Communities should be in the driver’s seat when it comes to development processes. Unfortunately, too often communities are shut out of development decisions and forced to bear the costs of interventions that don’t respond to their development needs or priorities. Through our Community Engagement Partnerships, the Coalition builds relationships between communities facing development-related human rights concerns and the Coalition’s global members. Together we exchange strategic information and resources, strengthen capacities, and engage in collective action to defend human rights and promote community-led development.
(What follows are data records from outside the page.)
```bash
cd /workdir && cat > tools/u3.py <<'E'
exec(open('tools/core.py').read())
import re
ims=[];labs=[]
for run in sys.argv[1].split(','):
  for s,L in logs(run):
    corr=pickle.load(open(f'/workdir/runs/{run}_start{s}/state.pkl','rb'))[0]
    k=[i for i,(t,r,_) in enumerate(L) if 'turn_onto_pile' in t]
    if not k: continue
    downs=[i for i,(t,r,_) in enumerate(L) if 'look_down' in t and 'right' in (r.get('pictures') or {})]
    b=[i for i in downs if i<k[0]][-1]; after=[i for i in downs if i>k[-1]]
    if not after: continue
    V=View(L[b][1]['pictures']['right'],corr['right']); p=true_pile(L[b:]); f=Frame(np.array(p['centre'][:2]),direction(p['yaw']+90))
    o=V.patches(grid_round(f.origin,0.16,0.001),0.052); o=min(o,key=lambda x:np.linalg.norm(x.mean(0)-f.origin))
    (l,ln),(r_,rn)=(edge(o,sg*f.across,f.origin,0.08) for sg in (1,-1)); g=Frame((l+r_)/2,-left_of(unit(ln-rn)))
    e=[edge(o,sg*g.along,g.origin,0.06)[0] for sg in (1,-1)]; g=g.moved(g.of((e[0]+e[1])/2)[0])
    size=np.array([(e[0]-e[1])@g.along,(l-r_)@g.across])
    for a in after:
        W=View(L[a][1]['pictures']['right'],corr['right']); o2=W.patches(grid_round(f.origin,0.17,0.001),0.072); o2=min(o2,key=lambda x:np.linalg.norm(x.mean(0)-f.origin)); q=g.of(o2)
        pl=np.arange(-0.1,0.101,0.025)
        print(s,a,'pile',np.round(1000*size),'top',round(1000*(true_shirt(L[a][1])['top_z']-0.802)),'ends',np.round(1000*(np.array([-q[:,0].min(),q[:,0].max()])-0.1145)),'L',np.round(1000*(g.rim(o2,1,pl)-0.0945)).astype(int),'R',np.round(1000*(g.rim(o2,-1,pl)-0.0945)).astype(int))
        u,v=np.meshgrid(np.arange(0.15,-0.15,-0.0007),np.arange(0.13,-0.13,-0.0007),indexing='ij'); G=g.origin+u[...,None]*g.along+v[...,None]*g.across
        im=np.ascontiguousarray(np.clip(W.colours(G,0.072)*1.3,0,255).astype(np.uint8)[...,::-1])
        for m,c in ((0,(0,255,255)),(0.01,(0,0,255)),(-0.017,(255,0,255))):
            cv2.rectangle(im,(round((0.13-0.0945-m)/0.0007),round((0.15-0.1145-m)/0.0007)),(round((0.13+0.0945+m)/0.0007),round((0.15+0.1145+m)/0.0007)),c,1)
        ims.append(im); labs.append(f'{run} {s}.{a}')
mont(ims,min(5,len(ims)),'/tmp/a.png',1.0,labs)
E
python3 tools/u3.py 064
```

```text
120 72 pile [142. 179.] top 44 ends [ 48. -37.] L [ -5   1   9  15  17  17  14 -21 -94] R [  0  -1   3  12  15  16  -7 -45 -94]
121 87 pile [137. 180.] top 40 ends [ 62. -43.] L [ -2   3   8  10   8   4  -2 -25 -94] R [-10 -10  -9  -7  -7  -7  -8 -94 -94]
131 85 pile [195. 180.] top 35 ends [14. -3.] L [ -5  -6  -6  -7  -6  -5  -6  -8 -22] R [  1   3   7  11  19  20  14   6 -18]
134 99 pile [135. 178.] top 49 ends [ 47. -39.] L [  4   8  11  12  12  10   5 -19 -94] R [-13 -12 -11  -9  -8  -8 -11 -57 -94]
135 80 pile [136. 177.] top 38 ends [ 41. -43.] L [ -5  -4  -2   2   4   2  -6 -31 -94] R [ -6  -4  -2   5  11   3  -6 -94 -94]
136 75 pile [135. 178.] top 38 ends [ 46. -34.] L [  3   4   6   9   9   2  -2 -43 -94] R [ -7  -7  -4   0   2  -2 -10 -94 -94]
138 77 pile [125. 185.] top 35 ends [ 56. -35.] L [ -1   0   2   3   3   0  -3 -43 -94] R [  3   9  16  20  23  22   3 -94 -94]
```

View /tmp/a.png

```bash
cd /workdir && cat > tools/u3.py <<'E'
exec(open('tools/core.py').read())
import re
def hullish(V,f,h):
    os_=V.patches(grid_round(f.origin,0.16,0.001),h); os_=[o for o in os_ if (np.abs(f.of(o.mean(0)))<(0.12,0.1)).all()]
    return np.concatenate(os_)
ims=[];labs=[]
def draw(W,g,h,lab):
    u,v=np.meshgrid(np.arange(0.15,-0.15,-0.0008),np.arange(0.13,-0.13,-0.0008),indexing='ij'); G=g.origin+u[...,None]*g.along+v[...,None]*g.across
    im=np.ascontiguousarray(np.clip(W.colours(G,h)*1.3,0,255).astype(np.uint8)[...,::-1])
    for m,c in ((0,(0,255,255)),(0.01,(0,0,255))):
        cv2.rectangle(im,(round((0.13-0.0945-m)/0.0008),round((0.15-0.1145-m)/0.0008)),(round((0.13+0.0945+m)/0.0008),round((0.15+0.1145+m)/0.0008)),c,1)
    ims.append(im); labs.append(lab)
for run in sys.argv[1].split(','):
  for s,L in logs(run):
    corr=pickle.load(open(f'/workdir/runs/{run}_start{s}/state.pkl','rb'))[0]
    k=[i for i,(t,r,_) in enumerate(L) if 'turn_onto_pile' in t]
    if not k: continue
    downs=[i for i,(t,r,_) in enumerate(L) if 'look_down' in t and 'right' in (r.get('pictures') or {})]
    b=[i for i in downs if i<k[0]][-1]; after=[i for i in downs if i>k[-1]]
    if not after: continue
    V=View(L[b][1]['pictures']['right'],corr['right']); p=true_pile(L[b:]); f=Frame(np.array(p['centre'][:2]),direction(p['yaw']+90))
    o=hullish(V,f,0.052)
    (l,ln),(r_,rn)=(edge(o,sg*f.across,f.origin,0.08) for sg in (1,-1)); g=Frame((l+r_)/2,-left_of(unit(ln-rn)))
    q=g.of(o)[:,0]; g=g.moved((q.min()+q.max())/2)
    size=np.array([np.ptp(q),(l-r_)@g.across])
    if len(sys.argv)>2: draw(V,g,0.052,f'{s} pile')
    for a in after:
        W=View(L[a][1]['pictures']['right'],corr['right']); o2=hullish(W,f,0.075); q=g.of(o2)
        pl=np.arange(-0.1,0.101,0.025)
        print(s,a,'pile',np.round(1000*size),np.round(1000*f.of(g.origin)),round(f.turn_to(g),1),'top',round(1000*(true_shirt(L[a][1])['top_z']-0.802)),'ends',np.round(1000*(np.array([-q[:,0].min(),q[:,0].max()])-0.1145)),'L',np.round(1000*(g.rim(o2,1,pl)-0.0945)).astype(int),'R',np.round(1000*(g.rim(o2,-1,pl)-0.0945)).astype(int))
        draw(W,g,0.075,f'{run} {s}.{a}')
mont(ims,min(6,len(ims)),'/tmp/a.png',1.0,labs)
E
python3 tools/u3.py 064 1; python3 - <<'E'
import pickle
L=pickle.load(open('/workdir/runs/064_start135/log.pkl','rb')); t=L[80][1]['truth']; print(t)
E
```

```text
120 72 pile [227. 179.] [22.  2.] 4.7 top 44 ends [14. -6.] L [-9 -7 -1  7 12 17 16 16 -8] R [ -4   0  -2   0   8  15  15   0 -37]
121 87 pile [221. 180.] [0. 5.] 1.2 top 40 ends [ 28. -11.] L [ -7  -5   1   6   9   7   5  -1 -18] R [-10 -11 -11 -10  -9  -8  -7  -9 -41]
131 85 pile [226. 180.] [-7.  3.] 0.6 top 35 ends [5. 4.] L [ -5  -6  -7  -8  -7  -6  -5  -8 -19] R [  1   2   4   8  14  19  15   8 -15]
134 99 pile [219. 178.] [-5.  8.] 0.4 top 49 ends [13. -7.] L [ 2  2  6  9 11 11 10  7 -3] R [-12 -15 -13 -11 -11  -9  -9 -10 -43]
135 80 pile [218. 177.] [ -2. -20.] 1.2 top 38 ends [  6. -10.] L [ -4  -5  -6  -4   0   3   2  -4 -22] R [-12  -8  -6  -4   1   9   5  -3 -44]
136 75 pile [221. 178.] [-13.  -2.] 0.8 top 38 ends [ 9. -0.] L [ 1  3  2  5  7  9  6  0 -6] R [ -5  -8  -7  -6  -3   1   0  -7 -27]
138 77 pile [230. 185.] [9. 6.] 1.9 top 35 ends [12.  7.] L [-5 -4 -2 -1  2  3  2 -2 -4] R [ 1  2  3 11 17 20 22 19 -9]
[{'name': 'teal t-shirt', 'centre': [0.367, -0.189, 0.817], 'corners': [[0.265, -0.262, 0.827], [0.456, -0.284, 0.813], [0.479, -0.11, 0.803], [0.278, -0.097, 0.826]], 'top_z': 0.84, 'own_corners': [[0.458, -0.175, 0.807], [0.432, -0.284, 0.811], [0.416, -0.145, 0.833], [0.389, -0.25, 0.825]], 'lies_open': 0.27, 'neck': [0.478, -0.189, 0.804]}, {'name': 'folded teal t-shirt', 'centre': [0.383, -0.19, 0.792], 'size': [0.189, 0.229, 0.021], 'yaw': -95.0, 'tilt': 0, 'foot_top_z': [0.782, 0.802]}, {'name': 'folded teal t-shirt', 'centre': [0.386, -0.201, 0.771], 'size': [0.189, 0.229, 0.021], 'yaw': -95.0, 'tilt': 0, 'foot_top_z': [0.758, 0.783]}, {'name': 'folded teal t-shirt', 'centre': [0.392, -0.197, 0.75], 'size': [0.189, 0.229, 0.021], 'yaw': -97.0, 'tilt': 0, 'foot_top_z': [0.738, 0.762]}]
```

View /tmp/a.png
Defending Indigenous Land Rights amid Geothermal Development in Kenya’s Rift Valley
The Narasha Community Development Group is working with indigenous Maasai communities living in the Olkaria area of Kenya’s Rift Valley who were resettled to make way for a geothermal development. The communities filed complaints with the accountability mechanisms of the World Bank and the European Investment Bank over the banks’ financing of the Kenya Electricity Expansion Project, and resultant human rights and policy violations. The project involved the resettlement of 4 Maasai villages without free, prior and informed consultation. The World Bank’s Inspection Panel concluded that there has been harm to approximately 1,170 people affected by the resettlement. These families were resettled into culturally inappropriate housing on lands that are unsuitable for pastoralism, the basis of their culture and economy. Their tourism industry was devastated, and they are still fighting for water access and benefit sharing. The project is part of a complex of geothermal wells and related transmission lines and industrial parks with investors ranging from the Japan International Cooperation Agency (JICA) to the African Development Bank and the German Development Bank (KFW). The investments are increasing pressure on Maasai lands and the potential for future evictions. Through the Coalition, Narasha Community Development Group is working together with Mainyoito Pastoralists Integrated Development Organisation (MPIDO), and CEE Bankwatch to bring community concerns to decision-makers at the investing banks and to advocate for compliance with the banks’ policies and respect for human rights. For more information, read here. Contact organization: Narasha Community Development Group
Protecting Indigenous Peoples’ Rights to Consultation in Chittagong Hill Tracts, Bangladesh
The Chittagong Hill Tracts region of Bangladesh bordering India is home to 11 indigenous groups, numbering approximately 500,000 people. In February 2014, the World Bank approved a $5 million Trade and Transport Facilitation Studies project to plan the design and routes for a proposed road and port development. While the development posed serious risks for indigenous peoples’ land rights and social cohesion, as well as adverse impacts for forest resources and cultural sites, indigenous peoples were not informed about the project and their traditional and political leadership was left out of consultations. With the Coalition’s support through the Asia Indigenous Peoples Pact (AIPP) working with indigenous peoples in Bangladesh, the local indigenous groups held three community consultations and conducted their own impact assessment of the proposed project, developed a position paper, filed a complaint with the World Bank’s Inspection Panel highlighting the violation of the Bank’s requirements on free, prior and informed consent, and conducted advocacy with Bank management. In October 2016, the Bank announced its disavowal of the feasibility studies and that it will not move forward with future financing for the project given the lack of adequate consultation and other serious problems. For more information, read here. Contact organization: Asia Indigenous Peoples Pact (AIPP)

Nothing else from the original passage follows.